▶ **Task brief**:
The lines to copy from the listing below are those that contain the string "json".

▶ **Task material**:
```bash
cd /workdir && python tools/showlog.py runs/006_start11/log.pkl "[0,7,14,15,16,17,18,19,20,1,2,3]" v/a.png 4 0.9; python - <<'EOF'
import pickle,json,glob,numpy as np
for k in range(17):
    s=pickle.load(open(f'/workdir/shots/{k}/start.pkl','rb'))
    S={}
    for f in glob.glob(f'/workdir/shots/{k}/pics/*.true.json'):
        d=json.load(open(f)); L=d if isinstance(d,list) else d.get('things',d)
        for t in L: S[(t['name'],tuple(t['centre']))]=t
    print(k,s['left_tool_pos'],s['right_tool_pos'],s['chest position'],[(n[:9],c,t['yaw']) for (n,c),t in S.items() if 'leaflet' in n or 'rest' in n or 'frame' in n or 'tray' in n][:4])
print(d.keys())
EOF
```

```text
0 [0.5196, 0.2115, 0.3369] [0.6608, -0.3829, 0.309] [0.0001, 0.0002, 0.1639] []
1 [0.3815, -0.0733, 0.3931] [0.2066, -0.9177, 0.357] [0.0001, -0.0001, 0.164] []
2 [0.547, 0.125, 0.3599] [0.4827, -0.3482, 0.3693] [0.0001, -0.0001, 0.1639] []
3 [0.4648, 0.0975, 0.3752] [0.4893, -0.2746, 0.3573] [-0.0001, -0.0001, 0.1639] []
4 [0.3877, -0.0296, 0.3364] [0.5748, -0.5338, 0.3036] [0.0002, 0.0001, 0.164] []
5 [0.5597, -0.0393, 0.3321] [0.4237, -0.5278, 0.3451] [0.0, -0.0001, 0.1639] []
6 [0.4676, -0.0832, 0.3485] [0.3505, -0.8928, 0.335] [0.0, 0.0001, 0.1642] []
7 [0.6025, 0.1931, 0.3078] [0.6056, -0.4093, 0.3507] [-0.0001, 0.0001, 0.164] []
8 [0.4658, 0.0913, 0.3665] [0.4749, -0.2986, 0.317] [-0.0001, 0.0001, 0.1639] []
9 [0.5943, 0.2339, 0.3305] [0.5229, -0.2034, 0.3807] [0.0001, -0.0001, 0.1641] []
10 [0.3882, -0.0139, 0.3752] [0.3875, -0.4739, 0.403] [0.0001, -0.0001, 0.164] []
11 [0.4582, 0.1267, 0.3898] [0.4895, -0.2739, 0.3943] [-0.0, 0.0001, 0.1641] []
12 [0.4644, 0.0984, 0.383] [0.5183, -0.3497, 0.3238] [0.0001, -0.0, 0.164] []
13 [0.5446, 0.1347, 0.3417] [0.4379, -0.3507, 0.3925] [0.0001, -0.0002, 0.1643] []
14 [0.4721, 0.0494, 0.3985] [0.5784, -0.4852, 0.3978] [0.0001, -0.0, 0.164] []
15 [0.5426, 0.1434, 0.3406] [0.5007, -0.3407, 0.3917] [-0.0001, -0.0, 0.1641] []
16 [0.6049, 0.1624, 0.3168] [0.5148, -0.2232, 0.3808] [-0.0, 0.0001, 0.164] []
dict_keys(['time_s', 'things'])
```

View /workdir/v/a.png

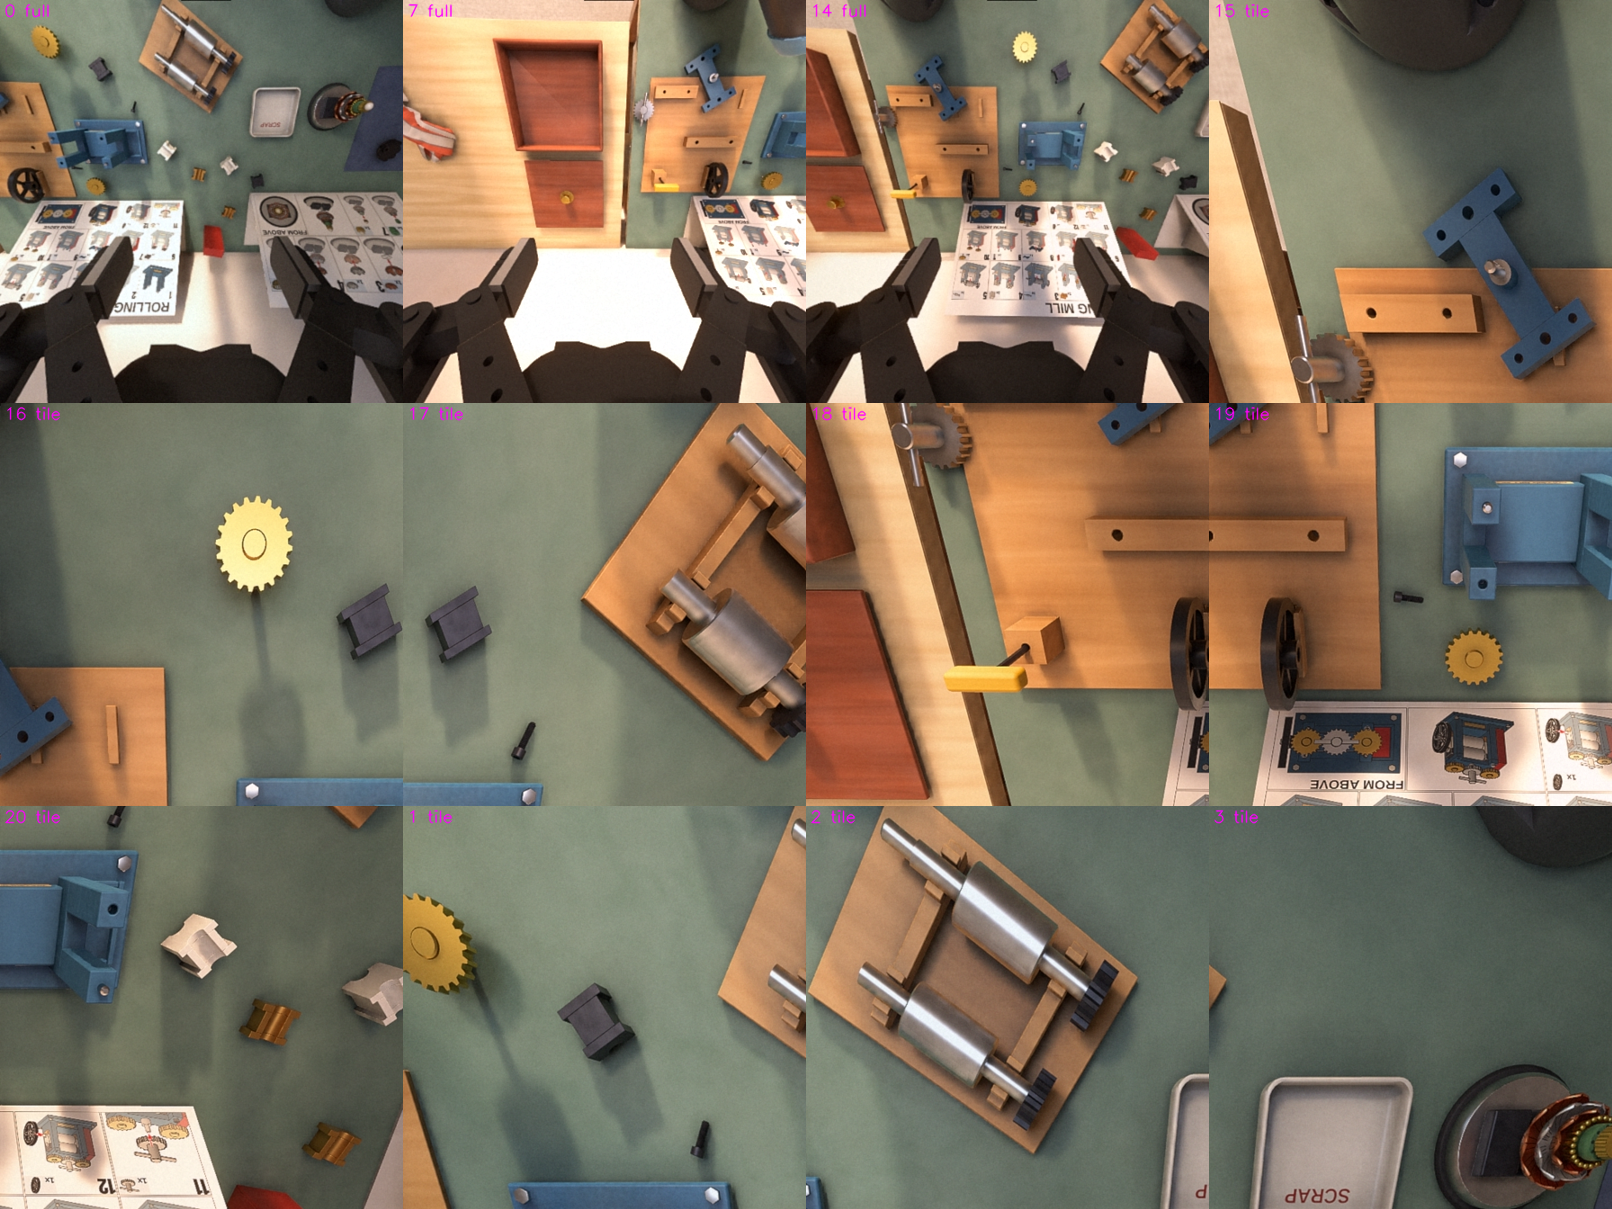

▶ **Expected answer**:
import pickle,json,glob,numpy as np
    for f in glob.glob(f'/workdir/shots/{k}/pics/*.true.json'):
        d=json.load(open(f)); L=d if isinstance(d,list) else d.get('things',d)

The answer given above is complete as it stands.